Researchers Reduce Bias in aI Models while Maintaining Or Improving Accuracy
Machine-learning designs can fail when they attempt to make predictions for individuals who were underrepresented in the datasets they were trained on.
For instance, a design that anticipates the best treatment choice for somebody with a chronic disease may be trained using a dataset that contains mainly male clients. That model may make incorrect predictions for female clients when deployed in a hospital.
To improve results, engineers can attempt stabilizing the training dataset by eliminating information points until all subgroups are represented equally. While dataset balancing is appealing, it often requires getting rid of big amount of data, harming the model's general efficiency.
MIT researchers established a new technique that determines and eliminates specific points in a training dataset that contribute most to a model's failures on minority subgroups. By removing far fewer datapoints than other approaches, this technique maintains the overall accuracy of the model while enhancing its performance relating to underrepresented groups.
In addition, the strategy can identify hidden sources of predisposition in a training dataset that does not have labels. Unlabeled data are even more widespread than identified information for many applications.
This method might also be combined with other approaches to enhance the fairness of machine-learning models deployed in high-stakes situations. For example, it may one day underrepresented patients aren't misdiagnosed due to a biased AI design.
"Many other algorithms that attempt to address this problem assume each datapoint matters as much as every other datapoint. In this paper, we are revealing that assumption is not real. There are specific points in our dataset that are contributing to this predisposition, and we can discover those data points, remove them, and improve performance," says Kimia Hamidieh, an electrical engineering and computer technology (EECS) graduate trainee at MIT and co-lead author of a paper on this method.
She wrote the paper with co-lead authors Saachi Jain PhD '24 and fellow EECS graduate trainee Kristian Georgiev; Andrew Ilyas MEng '18, PhD '23, a Stein Fellow at Stanford University; and senior authors Marzyeh Ghassemi, an associate teacher in EECS and a member of the Institute of Medical Engineering Sciences and the Laboratory for Details and Decision Systems, and Aleksander Madry, the Cadence Design Systems Professor at MIT. The research will be presented at the Conference on Neural Details Processing Systems.
Removing bad examples
Often, machine-learning models are trained using big datasets gathered from many sources throughout the web. These datasets are far too big to be carefully curated by hand, so they may contain bad examples that hurt design efficiency.

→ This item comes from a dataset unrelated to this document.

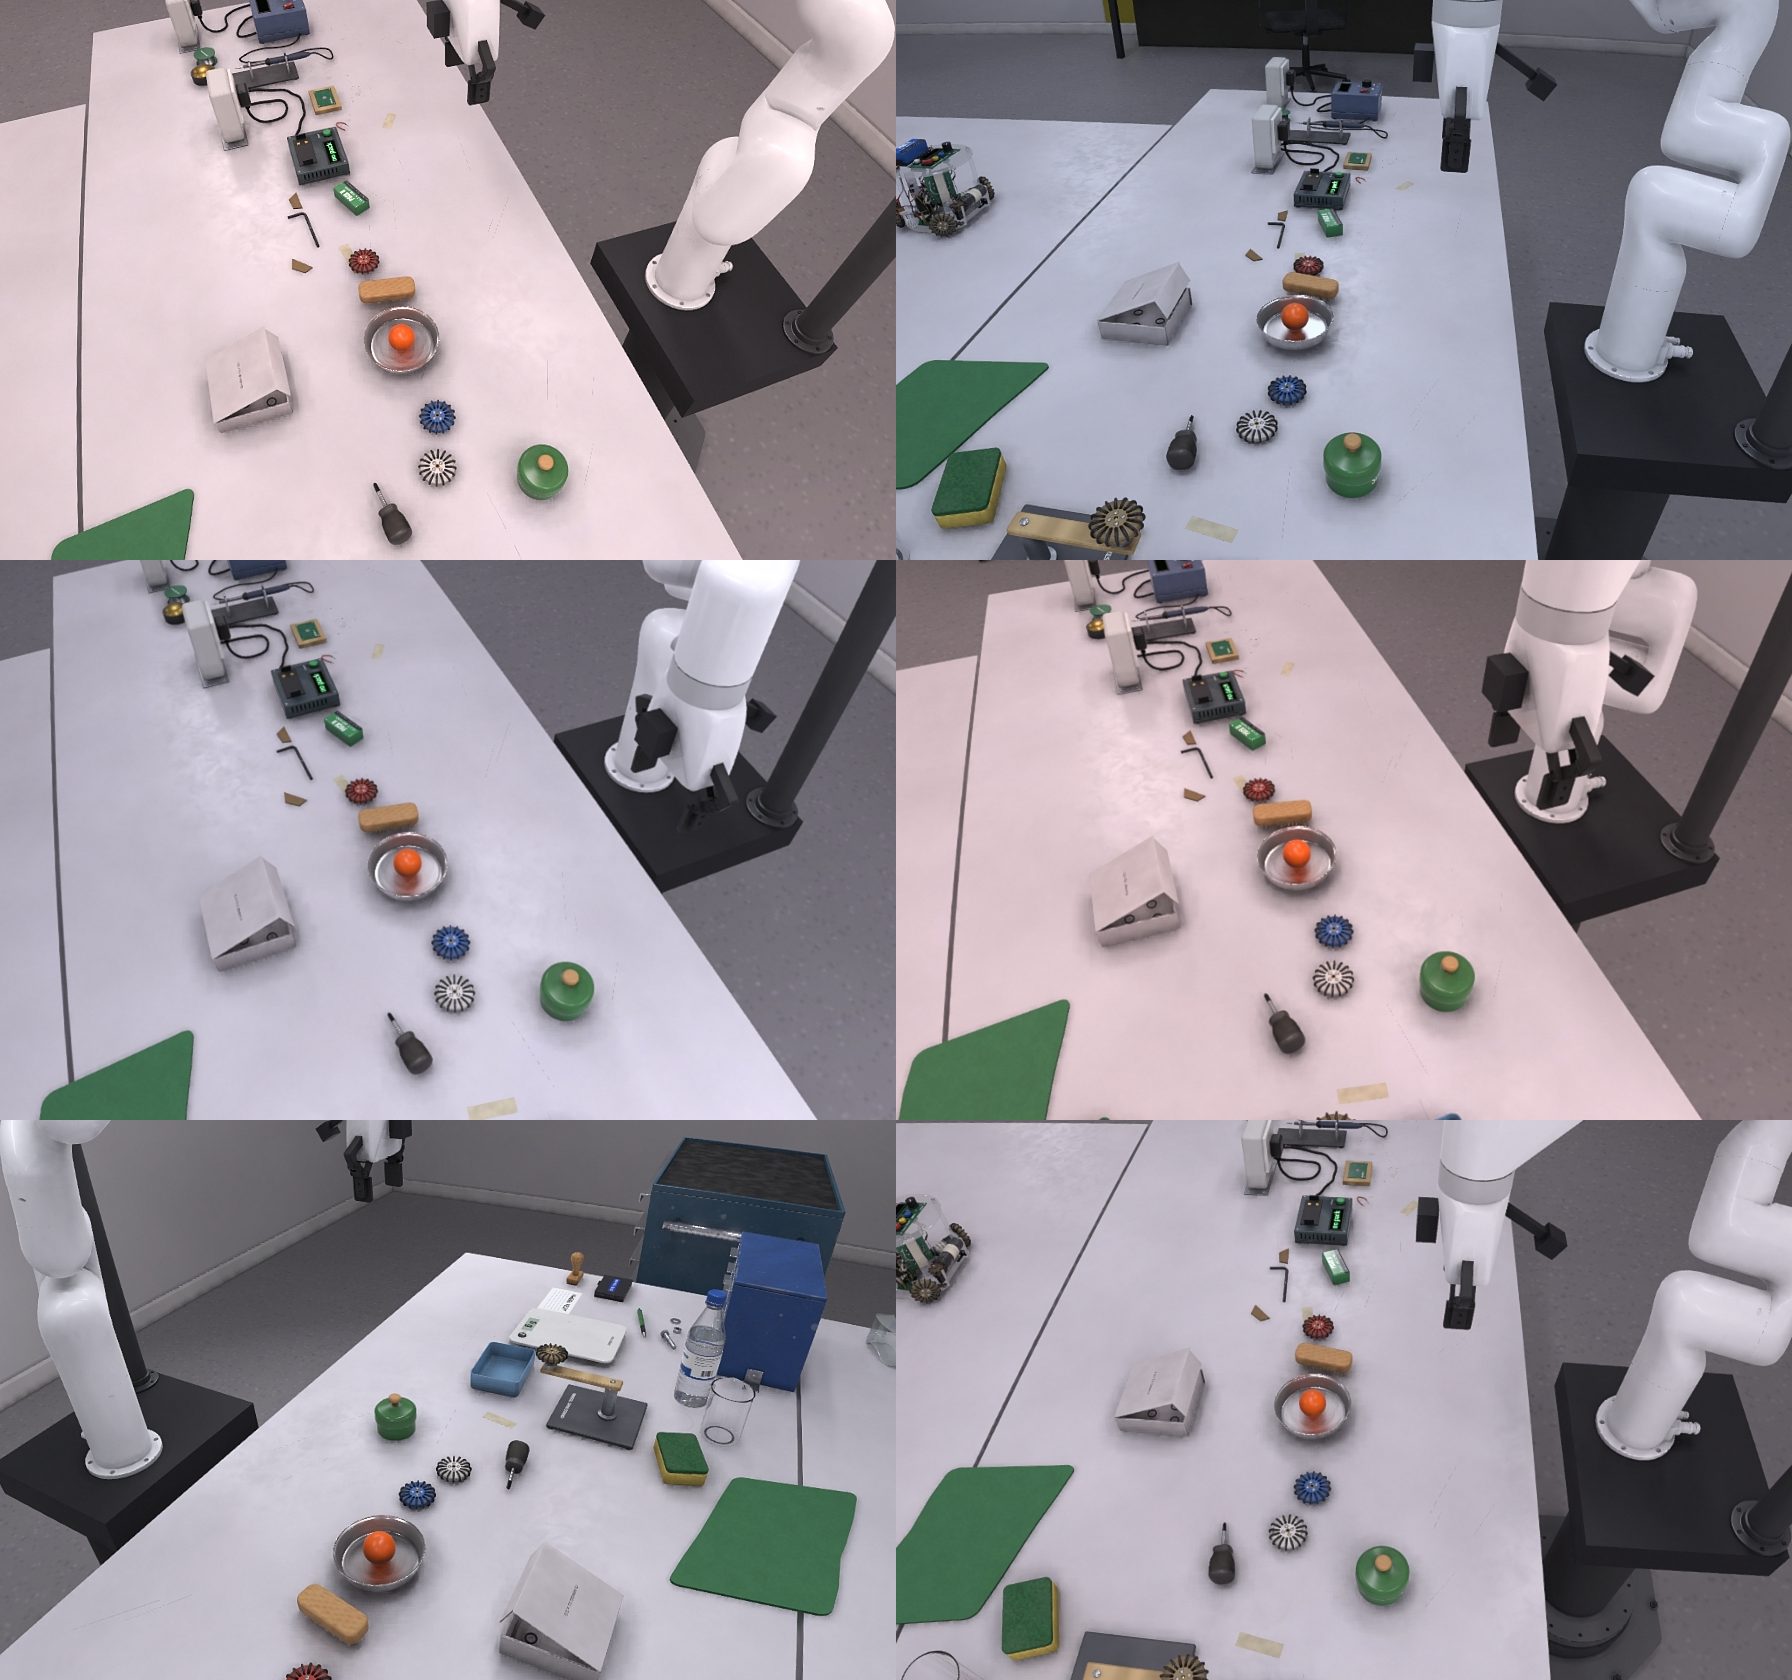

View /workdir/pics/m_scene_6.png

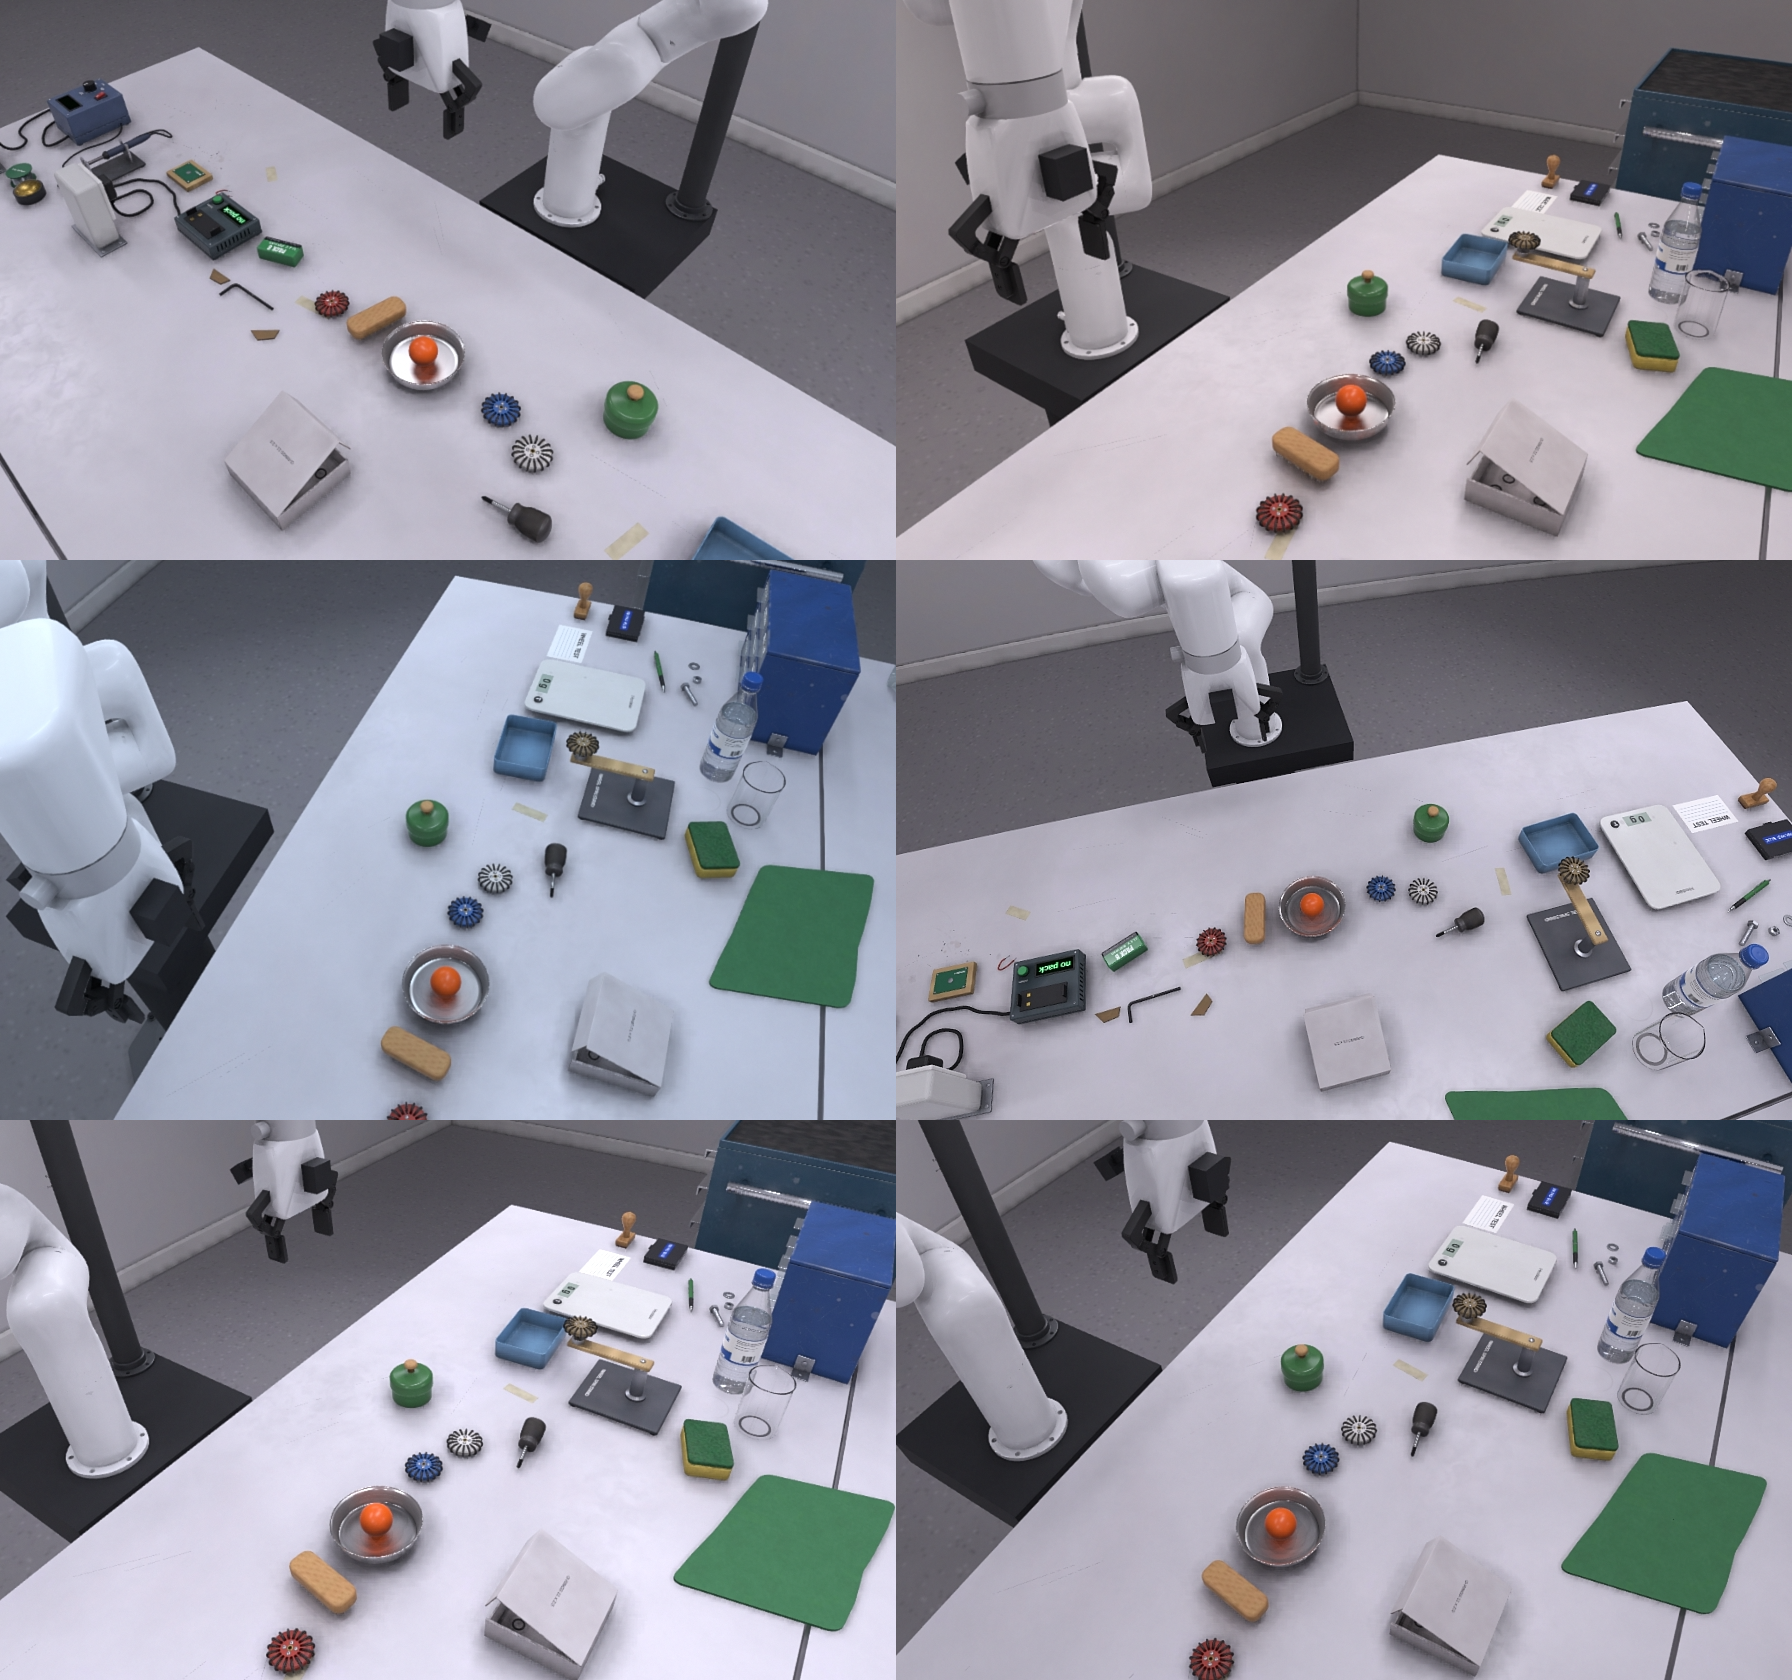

Scientists likewise understand that some information points impact a design's efficiency on certain downstream tasks more than others.
The MIT researchers integrated these two ideas into a method that identifies and gets rid of these bothersome datapoints. They seek to resolve an issue referred to as worst-group mistake, which takes place when a model underperforms on minority subgroups in a training dataset.
The researchers' brand-new method is driven by prior operate in which they presented an approach, called TRAK, that identifies the most crucial training examples for a particular design output.
For this new method, they take inaccurate predictions the design made about minority subgroups and use TRAK to identify which training examples contributed the most to that inaccurate prediction.
"By aggregating this details across bad test predictions in the ideal method, we have the ability to discover the specific parts of the training that are driving worst-group precision down overall," Ilyas explains.
Then they get rid of those particular samples and retrain the design on the remaining information.
Since having more data normally yields much better overall performance, getting rid of just the samples that drive worst-group failures maintains the model's general accuracy while increasing its performance on minority subgroups.
A more available technique
Across three machine-learning datasets, their technique exceeded multiple strategies. In one circumstances, it boosted worst-group accuracy while eliminating about 20,000 less training samples than a standard information balancing technique. Their technique also attained greater accuracy than techniques that require making modifications to the inner functions of a model.
Because the MIT technique involves changing a dataset rather, it would be much easier for a practitioner to use and can be used to numerous kinds of designs.
It can also be utilized when predisposition is unidentified because subgroups in a training dataset are not labeled. By determining datapoints that contribute most to a feature the model is learning, they can understand the variables it is using to make a prediction.
"This is a tool anybody can utilize when they are training a machine-learning design. They can take a look at those datapoints and see whether they are aligned with the ability they are trying to teach the design," states Hamidieh.
Using the method to find unknown subgroup predisposition would need intuition about which groups to search for, so the researchers hope to validate it and explore it more totally through future human research studies.
They likewise desire to enhance the performance and reliability of their technique and guarantee the method is available and coastalplainplants.org user friendly for specialists who might someday release it in real-world environments.
"When you have tools that let you critically take a look at the data and find out which datapoints are going to lead to bias or other undesirable behavior, it provides you a primary step towards building designs that are going to be more fair and more trustworthy," Ilyas states.
This work is funded, in part, by the National Science Foundation and the U.S. Defense Advanced Research Projects Agency.